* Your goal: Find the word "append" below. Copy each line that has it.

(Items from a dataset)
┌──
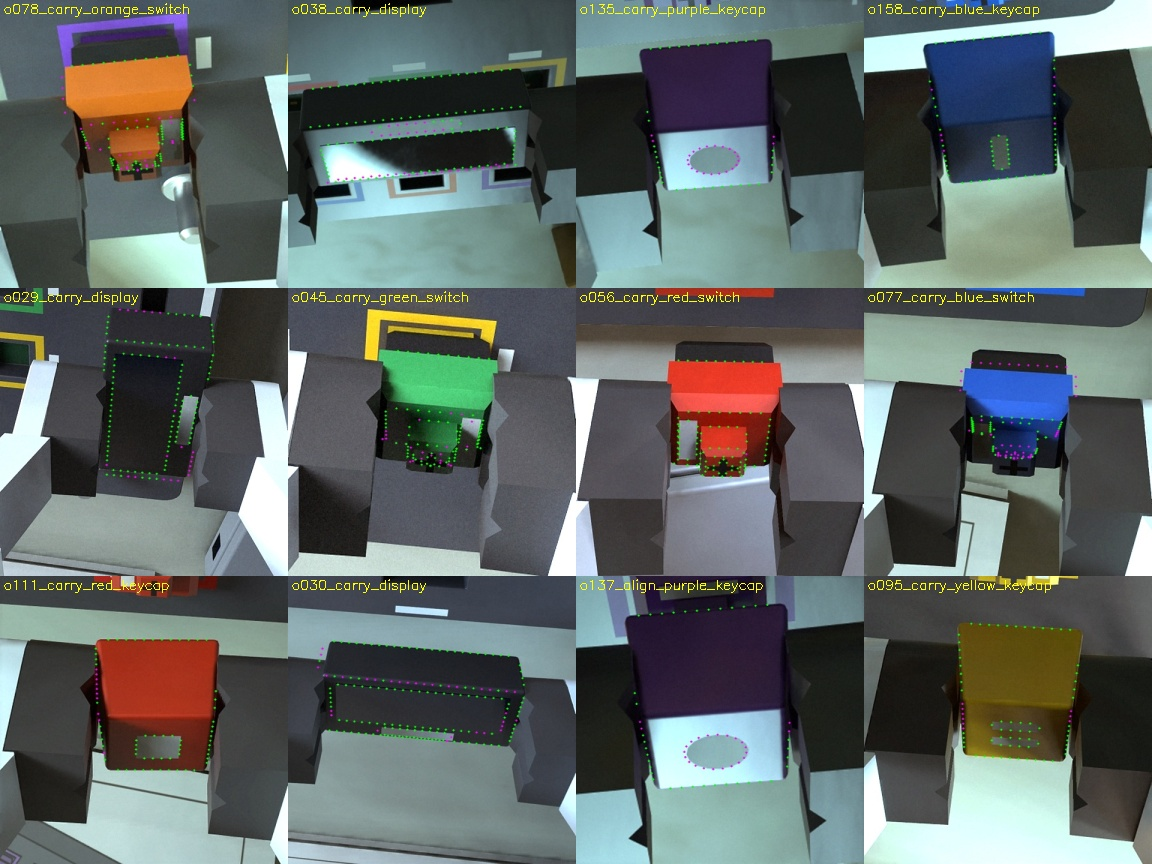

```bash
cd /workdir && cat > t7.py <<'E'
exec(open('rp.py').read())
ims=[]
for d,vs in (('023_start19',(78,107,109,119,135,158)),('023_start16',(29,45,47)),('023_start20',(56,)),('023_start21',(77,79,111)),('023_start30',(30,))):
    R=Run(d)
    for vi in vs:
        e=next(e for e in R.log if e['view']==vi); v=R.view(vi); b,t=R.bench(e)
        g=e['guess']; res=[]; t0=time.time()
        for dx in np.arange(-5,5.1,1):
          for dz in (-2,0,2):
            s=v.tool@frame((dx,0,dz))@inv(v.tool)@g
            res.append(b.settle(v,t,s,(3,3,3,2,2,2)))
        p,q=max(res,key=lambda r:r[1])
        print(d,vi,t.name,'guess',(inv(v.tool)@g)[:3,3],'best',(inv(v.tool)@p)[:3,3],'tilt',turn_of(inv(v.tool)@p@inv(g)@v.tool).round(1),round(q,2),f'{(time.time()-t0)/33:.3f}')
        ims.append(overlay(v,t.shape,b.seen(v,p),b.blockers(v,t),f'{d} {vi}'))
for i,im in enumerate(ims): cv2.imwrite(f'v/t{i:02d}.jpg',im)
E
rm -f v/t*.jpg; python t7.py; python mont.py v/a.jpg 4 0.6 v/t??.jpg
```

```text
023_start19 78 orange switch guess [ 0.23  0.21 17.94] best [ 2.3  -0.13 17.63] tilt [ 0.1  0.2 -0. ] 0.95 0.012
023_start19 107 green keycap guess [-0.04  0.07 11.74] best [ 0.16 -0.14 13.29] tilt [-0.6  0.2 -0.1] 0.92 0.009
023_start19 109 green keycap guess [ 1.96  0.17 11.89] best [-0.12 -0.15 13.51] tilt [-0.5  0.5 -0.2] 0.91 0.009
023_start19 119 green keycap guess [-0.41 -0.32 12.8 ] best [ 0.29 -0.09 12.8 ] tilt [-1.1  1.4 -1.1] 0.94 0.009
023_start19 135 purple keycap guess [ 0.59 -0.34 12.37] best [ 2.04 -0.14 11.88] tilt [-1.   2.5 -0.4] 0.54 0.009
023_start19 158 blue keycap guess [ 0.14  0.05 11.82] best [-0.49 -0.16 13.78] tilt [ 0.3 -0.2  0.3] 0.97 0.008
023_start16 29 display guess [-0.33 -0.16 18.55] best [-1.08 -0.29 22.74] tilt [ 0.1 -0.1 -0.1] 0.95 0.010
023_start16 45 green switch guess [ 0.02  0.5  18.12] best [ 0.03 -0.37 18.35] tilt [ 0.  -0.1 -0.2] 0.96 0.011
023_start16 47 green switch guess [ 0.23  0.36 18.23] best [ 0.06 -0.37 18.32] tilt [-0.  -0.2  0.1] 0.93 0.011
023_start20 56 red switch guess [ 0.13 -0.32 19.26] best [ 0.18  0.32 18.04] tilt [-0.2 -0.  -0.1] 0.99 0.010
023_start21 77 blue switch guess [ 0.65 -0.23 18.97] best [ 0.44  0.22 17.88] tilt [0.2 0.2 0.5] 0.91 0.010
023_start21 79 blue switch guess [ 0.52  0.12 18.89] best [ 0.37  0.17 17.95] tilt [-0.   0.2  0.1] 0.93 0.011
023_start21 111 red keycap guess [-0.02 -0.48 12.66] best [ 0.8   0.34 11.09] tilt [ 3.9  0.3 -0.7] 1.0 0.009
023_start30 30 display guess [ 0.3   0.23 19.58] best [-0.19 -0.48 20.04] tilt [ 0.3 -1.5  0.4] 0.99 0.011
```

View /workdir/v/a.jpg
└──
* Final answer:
            res.append(b.settle(v,t,s,(3,3,3,2,2,2)))
        ims.append(overlay(v,t.shape,b.seen(v,p),b.blockers(v,t),f'{d} {vi}'))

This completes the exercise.